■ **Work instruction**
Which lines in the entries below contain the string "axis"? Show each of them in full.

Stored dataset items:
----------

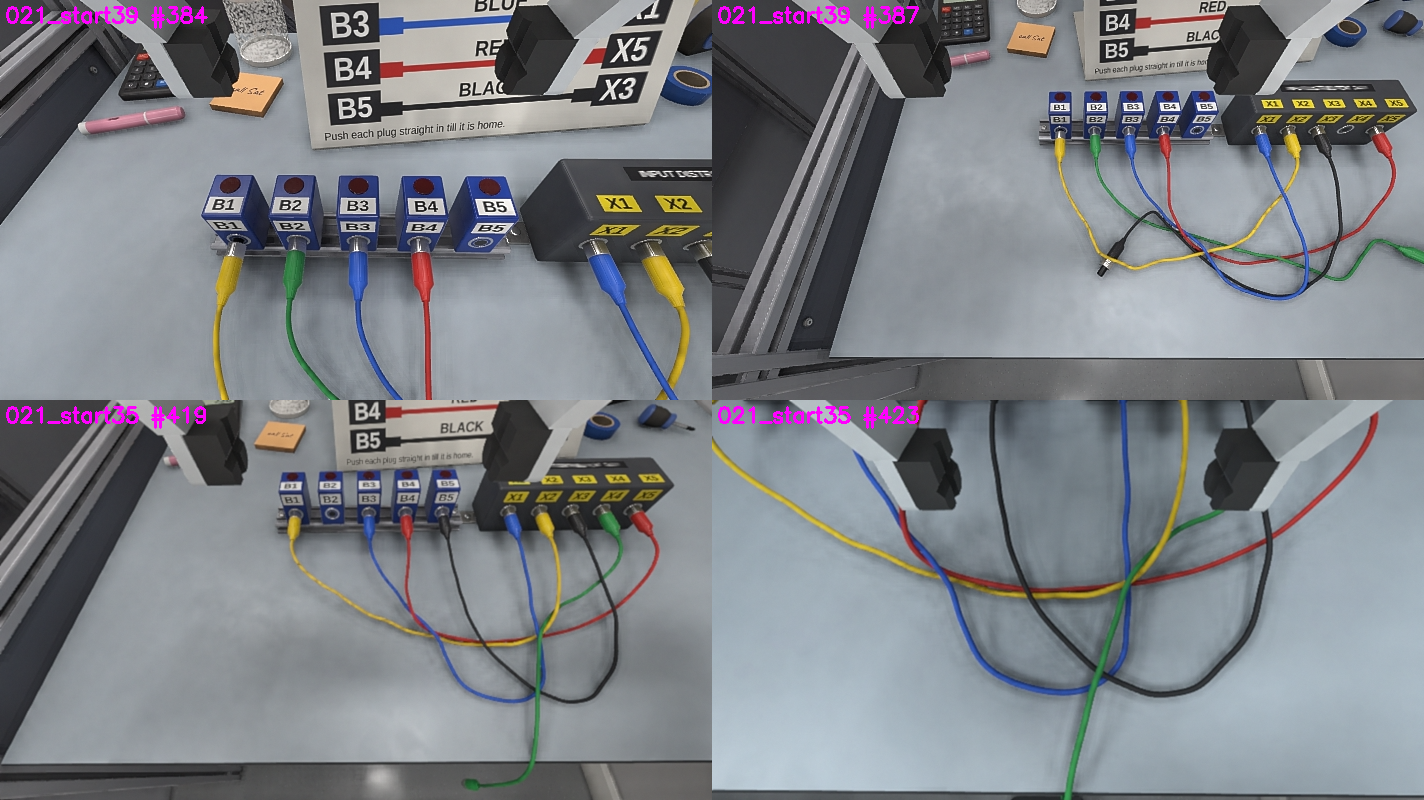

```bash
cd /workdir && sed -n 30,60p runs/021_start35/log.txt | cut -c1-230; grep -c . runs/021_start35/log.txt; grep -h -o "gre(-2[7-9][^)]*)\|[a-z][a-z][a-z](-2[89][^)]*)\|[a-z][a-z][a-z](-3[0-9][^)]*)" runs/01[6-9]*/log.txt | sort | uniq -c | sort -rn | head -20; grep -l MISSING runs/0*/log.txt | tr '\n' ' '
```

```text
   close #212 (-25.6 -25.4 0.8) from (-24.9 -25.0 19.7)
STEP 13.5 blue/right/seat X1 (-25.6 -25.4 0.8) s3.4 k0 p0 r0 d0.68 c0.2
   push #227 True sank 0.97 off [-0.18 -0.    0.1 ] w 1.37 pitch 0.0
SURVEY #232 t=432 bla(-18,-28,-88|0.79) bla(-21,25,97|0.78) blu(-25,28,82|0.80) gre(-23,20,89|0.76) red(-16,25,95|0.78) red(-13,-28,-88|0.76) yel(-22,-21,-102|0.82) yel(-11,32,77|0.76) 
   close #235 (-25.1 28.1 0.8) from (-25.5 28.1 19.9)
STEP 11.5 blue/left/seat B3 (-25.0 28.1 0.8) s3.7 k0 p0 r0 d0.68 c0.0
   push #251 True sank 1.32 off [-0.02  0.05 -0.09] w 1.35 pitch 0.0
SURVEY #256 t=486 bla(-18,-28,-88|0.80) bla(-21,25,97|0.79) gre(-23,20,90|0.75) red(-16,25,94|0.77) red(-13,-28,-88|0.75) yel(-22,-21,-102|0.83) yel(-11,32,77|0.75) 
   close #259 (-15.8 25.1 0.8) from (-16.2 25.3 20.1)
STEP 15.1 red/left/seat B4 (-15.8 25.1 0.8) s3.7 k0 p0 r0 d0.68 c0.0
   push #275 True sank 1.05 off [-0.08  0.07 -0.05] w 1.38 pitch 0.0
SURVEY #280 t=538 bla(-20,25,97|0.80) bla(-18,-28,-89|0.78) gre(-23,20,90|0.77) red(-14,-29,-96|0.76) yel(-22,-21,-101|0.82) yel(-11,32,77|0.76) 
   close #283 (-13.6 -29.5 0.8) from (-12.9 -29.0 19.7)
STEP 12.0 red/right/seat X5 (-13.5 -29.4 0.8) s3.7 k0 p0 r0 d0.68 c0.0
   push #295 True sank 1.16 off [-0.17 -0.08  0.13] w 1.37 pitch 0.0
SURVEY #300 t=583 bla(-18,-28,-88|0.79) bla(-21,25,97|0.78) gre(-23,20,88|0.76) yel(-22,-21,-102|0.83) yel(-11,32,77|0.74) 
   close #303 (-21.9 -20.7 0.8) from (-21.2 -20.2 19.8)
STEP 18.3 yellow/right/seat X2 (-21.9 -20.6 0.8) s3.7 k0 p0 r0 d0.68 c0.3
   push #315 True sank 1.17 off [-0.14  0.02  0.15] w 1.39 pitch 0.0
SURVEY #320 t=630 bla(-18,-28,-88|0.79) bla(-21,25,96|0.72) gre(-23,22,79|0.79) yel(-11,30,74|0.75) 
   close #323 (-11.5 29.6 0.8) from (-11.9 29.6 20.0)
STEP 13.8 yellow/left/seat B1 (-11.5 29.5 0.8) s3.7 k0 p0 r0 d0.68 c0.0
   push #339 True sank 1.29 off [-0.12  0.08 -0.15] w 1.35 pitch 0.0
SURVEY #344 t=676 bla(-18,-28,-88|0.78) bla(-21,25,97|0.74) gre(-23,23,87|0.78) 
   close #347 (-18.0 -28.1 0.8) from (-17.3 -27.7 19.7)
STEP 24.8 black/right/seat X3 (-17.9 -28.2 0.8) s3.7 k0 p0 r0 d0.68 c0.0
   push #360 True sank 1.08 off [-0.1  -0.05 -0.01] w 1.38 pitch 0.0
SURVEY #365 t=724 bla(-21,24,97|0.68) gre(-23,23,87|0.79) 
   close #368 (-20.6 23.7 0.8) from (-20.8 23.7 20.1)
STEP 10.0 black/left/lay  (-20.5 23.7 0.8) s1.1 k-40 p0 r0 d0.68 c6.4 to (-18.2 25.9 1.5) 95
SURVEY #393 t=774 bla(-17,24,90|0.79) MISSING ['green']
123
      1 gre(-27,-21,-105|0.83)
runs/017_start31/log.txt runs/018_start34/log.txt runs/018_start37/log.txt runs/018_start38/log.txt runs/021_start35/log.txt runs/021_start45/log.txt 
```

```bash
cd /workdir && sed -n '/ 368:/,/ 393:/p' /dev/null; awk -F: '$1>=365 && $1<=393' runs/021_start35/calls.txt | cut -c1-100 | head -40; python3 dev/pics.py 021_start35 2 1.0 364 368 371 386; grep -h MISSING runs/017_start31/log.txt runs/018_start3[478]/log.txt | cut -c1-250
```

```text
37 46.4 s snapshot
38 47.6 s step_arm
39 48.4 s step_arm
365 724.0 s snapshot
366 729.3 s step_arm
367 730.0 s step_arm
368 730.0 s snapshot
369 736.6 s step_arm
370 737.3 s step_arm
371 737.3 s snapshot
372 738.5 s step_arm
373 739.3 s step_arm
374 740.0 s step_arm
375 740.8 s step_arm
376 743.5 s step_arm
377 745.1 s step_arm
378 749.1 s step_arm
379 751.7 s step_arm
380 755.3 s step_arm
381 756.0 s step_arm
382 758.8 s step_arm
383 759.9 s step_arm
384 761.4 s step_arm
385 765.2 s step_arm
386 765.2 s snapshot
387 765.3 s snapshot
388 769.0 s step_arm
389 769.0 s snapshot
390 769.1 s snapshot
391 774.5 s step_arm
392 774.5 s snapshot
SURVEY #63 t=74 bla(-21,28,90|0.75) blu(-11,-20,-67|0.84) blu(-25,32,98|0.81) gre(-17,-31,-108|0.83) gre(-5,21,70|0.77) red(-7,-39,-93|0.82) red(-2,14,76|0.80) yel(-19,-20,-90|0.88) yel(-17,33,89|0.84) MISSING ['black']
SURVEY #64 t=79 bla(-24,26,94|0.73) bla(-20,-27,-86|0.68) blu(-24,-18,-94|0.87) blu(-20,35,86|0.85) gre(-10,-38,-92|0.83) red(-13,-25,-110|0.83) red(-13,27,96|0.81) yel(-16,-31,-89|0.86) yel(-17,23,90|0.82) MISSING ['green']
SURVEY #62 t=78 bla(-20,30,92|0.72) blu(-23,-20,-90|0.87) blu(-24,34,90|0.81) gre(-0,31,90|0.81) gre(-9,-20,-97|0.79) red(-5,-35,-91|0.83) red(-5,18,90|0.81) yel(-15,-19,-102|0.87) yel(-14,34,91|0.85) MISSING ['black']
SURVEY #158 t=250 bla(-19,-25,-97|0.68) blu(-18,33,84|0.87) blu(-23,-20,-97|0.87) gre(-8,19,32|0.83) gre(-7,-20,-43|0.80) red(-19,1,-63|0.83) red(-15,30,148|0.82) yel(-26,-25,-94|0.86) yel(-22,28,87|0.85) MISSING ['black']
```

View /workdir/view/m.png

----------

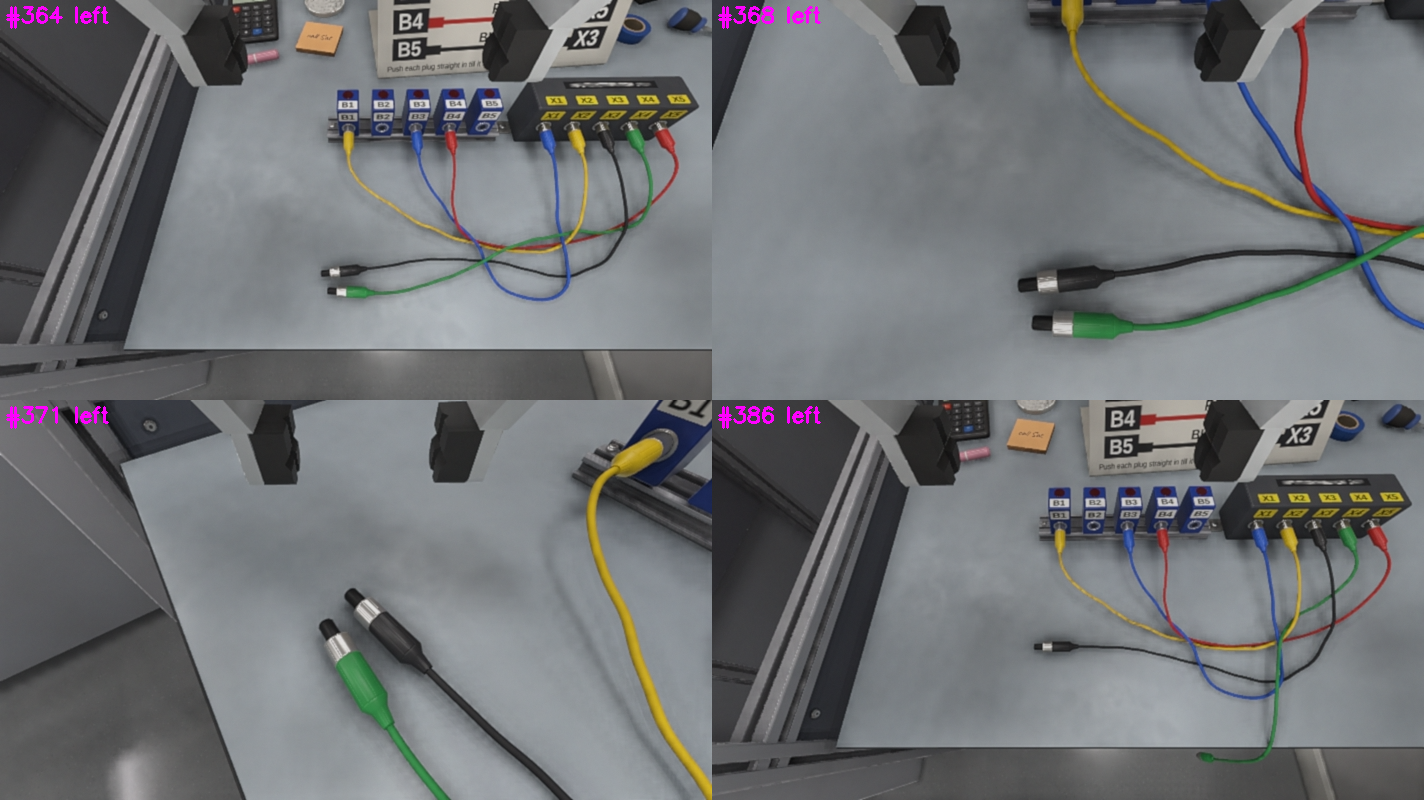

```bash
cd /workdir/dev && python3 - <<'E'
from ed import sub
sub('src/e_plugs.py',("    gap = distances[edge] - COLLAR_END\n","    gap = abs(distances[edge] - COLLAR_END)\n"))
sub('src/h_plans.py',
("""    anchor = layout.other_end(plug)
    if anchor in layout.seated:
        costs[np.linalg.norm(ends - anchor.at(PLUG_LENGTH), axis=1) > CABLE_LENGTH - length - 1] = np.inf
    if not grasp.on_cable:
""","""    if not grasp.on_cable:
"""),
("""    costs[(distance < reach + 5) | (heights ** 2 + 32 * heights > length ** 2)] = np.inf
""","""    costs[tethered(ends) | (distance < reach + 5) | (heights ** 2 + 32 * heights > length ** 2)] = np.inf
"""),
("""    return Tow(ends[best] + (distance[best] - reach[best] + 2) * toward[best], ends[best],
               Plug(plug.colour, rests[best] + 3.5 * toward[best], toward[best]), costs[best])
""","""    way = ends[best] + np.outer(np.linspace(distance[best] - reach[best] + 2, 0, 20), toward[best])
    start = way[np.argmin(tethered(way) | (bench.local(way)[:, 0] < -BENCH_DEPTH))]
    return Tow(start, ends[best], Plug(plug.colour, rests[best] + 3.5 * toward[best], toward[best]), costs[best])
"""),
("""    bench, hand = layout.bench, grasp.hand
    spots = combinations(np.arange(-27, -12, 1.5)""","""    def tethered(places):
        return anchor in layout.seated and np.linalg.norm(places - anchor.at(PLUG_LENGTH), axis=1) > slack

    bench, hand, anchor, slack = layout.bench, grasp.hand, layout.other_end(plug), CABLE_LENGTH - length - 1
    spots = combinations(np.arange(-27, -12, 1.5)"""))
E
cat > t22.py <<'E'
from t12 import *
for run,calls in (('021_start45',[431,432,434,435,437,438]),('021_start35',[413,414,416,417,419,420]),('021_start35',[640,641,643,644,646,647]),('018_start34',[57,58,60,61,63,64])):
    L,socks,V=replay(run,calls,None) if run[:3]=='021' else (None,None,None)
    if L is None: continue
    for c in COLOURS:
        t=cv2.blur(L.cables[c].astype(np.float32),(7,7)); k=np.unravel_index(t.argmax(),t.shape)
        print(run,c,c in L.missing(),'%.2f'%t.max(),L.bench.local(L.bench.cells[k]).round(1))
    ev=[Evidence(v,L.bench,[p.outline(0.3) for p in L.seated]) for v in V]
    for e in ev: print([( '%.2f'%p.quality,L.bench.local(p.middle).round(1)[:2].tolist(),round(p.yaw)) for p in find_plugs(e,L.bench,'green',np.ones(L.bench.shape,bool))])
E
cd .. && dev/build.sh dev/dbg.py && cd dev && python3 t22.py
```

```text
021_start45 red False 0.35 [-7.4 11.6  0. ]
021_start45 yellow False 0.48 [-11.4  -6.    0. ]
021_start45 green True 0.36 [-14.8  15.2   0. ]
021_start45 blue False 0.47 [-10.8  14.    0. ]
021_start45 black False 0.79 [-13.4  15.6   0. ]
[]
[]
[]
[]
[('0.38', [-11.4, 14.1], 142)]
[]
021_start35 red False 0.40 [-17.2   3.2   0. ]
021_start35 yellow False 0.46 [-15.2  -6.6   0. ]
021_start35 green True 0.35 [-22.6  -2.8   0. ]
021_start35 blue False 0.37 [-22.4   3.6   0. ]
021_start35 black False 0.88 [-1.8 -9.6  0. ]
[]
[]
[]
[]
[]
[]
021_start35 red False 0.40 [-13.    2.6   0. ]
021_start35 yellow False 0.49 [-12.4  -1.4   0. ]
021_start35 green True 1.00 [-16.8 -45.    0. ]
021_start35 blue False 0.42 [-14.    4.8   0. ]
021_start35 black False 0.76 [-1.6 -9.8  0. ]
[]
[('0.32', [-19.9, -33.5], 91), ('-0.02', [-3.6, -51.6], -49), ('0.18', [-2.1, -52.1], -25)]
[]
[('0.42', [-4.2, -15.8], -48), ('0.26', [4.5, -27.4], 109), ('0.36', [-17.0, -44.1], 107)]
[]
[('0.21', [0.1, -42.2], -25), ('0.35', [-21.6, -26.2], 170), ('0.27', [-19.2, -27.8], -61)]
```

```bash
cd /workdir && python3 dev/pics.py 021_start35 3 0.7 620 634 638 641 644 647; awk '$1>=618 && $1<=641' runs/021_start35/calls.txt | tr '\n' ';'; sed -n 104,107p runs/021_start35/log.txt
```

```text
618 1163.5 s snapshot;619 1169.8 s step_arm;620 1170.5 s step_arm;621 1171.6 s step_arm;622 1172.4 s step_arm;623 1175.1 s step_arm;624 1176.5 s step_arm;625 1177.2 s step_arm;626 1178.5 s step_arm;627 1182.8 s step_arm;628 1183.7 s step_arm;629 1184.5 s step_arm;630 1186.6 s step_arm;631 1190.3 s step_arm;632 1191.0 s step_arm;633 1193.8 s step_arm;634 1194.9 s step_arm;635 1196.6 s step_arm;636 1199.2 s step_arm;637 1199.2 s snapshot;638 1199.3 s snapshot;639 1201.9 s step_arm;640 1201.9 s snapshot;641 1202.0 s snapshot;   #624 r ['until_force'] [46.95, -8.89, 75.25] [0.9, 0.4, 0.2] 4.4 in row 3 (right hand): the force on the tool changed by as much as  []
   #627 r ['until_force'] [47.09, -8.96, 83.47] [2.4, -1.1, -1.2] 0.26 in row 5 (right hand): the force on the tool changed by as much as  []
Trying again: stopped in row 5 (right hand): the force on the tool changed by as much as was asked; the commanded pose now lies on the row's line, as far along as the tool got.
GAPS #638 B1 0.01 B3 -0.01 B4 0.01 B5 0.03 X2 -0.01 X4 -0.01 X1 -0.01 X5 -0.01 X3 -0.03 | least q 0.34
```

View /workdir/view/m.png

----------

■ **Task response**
        costs[np.linalg.norm(ends - anchor.at(PLUG_LENGTH), axis=1) > CABLE_LENGTH - length - 1] = np.inf
        return anchor in layout.seated and np.linalg.norm(places - anchor.at(PLUG_LENGTH), axis=1) > slack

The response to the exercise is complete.